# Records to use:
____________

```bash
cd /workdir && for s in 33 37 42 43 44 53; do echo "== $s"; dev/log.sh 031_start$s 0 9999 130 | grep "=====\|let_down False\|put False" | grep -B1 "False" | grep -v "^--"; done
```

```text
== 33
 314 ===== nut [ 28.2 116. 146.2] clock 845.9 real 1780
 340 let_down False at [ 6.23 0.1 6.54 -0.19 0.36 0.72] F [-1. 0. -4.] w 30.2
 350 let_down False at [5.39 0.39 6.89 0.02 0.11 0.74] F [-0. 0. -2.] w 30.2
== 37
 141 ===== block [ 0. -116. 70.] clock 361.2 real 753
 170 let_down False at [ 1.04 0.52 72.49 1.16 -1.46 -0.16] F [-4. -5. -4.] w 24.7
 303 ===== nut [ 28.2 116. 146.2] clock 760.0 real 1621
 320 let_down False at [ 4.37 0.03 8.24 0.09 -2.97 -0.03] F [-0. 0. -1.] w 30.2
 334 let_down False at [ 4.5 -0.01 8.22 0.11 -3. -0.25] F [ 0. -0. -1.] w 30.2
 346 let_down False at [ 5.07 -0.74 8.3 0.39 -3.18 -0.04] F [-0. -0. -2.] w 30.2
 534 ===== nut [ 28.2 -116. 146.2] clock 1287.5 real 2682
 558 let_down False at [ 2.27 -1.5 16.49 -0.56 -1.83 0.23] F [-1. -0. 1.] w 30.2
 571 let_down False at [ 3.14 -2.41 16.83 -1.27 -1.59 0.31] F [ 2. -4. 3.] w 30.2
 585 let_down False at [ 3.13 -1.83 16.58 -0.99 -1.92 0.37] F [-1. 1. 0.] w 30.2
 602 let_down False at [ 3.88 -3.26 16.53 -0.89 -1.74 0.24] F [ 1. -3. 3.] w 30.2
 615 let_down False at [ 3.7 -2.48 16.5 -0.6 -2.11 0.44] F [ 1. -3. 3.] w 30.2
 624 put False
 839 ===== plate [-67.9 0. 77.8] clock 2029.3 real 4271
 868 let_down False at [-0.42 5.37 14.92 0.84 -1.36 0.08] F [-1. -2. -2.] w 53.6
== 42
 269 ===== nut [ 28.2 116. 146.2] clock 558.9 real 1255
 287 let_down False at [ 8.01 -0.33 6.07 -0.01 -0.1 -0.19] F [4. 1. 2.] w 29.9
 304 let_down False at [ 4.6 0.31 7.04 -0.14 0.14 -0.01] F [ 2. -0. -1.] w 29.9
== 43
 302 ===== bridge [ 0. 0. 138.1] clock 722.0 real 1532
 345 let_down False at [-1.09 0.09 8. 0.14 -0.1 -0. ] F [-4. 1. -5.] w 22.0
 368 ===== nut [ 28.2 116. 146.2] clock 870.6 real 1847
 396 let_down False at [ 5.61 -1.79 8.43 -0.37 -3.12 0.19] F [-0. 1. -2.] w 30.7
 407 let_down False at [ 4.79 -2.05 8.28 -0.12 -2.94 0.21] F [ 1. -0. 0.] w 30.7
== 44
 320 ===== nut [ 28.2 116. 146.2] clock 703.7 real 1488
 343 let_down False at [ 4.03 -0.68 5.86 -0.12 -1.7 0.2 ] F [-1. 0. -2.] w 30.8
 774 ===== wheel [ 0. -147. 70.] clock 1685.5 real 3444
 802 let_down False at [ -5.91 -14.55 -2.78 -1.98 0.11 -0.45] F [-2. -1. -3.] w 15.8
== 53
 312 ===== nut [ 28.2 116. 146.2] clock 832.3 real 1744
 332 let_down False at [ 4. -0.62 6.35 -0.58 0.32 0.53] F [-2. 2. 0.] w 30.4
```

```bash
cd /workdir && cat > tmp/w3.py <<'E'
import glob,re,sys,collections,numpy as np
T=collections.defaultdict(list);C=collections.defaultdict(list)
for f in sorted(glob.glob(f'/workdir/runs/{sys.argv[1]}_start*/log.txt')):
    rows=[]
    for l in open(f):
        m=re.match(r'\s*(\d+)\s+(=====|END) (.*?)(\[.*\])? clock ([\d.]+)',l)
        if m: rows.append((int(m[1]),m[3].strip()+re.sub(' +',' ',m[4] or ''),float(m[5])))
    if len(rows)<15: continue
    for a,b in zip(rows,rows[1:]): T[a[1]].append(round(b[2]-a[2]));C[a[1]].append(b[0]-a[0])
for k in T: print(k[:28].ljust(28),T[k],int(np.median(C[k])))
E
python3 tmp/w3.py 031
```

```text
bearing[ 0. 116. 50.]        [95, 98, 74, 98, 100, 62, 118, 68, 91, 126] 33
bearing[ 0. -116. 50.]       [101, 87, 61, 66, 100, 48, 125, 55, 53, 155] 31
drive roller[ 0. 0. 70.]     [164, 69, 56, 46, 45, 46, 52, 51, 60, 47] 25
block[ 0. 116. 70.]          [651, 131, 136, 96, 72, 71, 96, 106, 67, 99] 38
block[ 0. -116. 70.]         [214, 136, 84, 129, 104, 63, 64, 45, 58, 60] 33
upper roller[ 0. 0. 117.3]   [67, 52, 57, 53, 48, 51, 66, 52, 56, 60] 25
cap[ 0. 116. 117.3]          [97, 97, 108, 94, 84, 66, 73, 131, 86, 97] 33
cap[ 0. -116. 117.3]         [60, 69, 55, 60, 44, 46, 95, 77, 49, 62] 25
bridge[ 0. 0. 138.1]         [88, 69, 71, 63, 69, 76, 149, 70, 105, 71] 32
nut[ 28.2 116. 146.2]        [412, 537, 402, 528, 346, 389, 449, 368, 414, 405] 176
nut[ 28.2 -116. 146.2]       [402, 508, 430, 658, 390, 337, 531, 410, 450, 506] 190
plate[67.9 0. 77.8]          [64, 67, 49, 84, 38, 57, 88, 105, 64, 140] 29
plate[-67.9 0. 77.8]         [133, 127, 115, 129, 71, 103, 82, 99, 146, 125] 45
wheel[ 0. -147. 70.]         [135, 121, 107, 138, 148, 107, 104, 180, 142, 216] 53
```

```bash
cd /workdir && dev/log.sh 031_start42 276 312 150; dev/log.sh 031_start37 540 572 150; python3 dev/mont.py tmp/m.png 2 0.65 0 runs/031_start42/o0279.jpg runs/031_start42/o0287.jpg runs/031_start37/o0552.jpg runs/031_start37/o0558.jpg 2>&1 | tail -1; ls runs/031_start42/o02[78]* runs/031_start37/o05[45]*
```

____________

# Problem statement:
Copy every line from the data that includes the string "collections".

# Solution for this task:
import glob,re,sys,collections,numpy as np
T=collections.defaultdict(list);C=collections.defaultdict(list)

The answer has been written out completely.